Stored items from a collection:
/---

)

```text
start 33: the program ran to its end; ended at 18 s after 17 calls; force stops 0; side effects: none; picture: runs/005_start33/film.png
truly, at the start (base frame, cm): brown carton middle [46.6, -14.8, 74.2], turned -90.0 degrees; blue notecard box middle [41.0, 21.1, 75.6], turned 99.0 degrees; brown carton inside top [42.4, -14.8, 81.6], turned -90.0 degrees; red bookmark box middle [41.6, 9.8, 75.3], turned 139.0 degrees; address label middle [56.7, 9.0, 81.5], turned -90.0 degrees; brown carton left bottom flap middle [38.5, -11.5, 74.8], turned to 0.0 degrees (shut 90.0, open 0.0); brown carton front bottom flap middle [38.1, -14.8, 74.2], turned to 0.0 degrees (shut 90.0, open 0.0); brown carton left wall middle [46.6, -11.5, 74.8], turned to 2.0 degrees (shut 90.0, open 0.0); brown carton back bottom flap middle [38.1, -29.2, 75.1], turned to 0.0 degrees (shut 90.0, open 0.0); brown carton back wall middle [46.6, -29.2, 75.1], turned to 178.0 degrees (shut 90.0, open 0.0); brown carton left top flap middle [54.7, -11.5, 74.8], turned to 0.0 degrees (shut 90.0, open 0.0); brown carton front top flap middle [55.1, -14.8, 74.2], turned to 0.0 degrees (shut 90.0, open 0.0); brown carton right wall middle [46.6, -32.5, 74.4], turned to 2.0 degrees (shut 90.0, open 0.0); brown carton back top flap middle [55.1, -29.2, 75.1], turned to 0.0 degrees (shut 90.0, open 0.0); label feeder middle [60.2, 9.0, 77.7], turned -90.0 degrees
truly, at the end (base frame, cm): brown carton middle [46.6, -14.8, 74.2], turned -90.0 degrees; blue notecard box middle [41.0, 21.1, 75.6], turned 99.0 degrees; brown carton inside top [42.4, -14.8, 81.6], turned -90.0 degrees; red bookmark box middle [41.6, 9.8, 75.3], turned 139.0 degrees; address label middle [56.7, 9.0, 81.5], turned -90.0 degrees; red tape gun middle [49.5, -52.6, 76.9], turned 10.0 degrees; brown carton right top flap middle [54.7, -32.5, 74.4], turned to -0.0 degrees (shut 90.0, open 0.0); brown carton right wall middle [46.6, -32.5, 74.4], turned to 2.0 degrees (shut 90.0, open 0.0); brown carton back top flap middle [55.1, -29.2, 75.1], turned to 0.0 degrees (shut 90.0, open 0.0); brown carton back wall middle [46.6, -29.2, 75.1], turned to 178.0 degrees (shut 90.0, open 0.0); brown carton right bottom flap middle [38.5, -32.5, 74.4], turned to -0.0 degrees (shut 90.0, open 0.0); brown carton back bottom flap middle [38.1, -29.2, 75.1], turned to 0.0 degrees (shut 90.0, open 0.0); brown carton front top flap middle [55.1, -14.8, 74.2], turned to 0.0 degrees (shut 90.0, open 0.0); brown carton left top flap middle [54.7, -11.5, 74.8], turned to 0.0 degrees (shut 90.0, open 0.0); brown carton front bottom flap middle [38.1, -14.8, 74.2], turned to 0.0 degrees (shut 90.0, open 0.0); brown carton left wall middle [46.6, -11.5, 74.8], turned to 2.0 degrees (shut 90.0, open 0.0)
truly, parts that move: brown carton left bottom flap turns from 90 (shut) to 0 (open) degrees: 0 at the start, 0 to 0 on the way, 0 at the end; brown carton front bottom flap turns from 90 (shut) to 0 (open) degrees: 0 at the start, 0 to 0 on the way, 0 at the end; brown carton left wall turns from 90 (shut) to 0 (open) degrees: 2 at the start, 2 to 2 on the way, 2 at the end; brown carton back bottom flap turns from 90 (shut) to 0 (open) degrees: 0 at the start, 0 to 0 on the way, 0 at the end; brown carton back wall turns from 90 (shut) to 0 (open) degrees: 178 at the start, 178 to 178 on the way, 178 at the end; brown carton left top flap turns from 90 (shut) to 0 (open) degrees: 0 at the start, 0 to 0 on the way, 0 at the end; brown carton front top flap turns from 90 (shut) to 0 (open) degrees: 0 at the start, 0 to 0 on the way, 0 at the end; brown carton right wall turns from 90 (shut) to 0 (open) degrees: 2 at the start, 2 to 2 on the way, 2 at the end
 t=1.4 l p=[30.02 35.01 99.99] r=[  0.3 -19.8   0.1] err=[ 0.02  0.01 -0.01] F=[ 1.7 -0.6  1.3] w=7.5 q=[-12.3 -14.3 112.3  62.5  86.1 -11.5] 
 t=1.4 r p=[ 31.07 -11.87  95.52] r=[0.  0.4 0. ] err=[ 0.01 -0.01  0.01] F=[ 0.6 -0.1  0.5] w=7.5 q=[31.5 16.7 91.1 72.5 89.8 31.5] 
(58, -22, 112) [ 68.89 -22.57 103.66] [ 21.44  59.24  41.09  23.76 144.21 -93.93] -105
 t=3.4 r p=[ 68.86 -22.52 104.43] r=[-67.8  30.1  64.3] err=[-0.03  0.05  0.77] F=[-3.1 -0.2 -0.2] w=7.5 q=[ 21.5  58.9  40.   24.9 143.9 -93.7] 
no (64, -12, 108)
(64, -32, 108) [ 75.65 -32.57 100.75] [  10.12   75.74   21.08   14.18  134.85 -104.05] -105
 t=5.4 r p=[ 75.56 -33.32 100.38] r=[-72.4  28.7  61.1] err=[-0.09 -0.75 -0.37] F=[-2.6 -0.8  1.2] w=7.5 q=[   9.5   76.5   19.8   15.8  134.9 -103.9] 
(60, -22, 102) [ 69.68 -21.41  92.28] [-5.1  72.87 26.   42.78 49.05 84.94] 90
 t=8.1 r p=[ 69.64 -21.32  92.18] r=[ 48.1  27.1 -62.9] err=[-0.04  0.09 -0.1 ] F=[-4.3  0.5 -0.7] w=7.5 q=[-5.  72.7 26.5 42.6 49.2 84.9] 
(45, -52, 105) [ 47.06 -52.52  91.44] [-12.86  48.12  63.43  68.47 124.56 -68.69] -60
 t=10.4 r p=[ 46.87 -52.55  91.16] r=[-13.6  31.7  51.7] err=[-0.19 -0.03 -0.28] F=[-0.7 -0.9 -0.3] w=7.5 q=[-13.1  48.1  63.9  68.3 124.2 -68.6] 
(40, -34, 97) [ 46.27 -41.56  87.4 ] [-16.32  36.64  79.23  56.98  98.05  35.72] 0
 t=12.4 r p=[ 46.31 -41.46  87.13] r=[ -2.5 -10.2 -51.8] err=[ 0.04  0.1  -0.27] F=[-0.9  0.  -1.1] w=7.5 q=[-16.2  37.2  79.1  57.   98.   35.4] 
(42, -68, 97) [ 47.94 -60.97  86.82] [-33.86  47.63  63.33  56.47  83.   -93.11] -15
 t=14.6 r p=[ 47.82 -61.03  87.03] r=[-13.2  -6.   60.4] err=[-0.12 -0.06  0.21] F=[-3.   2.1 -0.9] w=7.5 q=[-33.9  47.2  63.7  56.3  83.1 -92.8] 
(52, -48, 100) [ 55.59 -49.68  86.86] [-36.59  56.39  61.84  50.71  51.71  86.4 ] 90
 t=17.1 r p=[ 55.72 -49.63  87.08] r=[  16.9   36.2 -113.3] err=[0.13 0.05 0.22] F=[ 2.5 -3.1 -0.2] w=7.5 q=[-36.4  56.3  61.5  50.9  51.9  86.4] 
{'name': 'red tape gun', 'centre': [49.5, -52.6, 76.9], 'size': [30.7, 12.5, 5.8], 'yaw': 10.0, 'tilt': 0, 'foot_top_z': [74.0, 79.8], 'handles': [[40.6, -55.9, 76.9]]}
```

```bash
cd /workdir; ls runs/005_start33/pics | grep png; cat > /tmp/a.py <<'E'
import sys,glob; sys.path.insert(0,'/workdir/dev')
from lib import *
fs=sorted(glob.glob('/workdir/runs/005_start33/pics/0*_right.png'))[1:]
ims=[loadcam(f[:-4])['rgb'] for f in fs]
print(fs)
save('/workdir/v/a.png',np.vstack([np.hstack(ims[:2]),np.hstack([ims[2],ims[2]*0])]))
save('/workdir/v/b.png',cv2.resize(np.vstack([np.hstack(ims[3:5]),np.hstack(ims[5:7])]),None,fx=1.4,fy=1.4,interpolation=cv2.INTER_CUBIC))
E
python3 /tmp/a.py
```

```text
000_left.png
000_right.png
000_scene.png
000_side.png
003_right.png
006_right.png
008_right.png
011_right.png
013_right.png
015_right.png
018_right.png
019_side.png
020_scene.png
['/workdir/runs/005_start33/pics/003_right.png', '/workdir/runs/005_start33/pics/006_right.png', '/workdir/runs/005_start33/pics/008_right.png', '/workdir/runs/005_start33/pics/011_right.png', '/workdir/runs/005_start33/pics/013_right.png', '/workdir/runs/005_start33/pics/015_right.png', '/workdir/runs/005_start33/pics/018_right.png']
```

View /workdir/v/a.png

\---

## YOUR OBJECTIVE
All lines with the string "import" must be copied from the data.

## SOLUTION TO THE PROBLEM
import sys,glob; sys.path.insert(0,'/workdir/dev')
from lib import *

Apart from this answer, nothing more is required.